その光景を遠目から見つめているドラゴニュートが居る。それは色々と問題を起こしたダンミルだった。だが、以前と違って顔が隠れる程のローブを纏っている。
報復を受けてから時間が経って顔も忘れられているのだが、本人は自意識過剰な性分なので顔を隠しているのだ。ダンミルは、既にダンピールに誘われたパーティから抜けている。強くダンピールに言い聞かせられたのだが、彼は言うことを聞かなかった。

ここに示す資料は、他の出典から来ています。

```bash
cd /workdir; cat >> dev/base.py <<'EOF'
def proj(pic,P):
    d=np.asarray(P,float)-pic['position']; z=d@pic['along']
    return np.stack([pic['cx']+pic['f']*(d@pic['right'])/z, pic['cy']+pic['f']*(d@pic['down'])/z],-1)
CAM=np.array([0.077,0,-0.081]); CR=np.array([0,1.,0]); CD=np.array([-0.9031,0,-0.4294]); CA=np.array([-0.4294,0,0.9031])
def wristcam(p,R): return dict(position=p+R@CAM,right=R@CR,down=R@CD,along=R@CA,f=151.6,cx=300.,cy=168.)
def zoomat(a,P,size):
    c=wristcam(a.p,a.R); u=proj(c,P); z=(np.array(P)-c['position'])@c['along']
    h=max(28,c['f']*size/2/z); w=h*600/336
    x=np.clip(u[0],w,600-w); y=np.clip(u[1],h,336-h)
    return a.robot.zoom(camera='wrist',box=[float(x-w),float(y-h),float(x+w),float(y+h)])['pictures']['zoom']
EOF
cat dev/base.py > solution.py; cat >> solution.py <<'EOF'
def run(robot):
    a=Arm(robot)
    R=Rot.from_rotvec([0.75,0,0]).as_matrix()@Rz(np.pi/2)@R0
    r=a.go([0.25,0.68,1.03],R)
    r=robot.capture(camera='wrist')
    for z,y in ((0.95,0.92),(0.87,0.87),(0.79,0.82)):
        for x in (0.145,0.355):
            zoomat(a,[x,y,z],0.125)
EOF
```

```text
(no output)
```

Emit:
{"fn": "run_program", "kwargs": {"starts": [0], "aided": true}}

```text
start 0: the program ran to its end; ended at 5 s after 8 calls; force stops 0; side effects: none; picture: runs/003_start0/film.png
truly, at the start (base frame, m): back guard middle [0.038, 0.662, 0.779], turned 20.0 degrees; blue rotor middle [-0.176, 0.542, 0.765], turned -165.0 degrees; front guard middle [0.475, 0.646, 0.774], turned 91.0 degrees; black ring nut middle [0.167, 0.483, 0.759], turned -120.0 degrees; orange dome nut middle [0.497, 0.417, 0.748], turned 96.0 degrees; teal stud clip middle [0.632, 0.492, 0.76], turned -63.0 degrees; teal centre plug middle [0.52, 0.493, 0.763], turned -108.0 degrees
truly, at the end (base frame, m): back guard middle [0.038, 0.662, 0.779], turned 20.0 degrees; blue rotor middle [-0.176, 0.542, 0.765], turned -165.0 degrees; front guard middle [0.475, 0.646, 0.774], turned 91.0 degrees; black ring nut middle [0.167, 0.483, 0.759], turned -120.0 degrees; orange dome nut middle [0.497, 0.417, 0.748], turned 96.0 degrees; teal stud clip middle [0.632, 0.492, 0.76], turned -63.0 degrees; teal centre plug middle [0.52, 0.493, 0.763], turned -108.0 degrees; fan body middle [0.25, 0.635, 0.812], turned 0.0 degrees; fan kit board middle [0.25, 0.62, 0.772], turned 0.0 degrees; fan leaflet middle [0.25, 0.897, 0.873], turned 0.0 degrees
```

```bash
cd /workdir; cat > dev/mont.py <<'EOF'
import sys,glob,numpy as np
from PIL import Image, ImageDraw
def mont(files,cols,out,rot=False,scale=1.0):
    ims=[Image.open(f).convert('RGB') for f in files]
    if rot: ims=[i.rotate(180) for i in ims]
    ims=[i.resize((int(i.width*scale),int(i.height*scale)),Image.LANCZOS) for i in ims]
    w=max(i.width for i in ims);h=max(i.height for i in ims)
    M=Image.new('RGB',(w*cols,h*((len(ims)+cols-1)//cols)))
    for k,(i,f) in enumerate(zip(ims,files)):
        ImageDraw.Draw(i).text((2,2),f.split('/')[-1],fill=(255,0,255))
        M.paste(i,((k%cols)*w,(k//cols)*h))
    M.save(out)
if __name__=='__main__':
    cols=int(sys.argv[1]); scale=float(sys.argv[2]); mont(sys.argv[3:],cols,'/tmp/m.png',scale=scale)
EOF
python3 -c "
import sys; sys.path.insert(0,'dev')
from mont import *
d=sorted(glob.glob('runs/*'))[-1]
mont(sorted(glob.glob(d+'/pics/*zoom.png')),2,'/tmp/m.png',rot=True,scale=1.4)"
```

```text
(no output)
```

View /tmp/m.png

アキラもそのことについては予想していたが、終わった出来事をこれ以上蒸し返せないので仕方が無い。根拠や名分が無ければこれ以上責めることは周囲の怯えや反感を買う恐れがあるからだ。
「許さねぇ……翠火も、あのくそヒューマンも……」
酒を飲みながら呟く声は不穏の予兆にしか見えない。
それから少し時間が経ち、アキラは安全地帯から先に進んでいた。
「うぉおおお!」
先には進んでいたが、必死に走っていた。
「こっちは[クイックII]が付与されてんだぞ! 速度おかしいだろ!」
なぜ必死に逃げているかというと、アキラは巨大な丸い岩を背にしているからだ。当然壊そうとしたり、やり過ごそうとしたのだが……。
「俺の速度に合わせて転がるのも変だし、殴ってもヒビ一つ入らない! 隙間は埋められてて壁も脆そうなのに壊れないしどうなってんだ!」
試験会場ライセンスのボス前で壊した扉とは違って、耐久力が段違いのようだ。今のアキラでは壊せないらしい。もしかすれば、壊すこと自体不可能なのかもしれない。
「しかも! なんでここだと息切れしねぇんだよ! これが正攻法なのかよ!」
そして一番の問題として、岩に触れると強制的にダメージを受けて元の位置に戻されてしまうのだ。
「ここまで来たんだ! 絶対逃げ切ってやる! ……え」
ストレートに逃げていたのに道が蛇のようにうねり始めているのが見えた。
「……やるしかないぞ!」
やり直す時は痛みを伴うので、ここまで来たら必ず成功させたいアキラはうねる道に逆らわずに、壁を走るように蹴り上げながら進んでいく。今の身体は元の世界とは段違いの耐久力と力があるせいで遠心力と蹴り上げる力を利用して一瞬天井を走り抜けたり、壁を回るように走る。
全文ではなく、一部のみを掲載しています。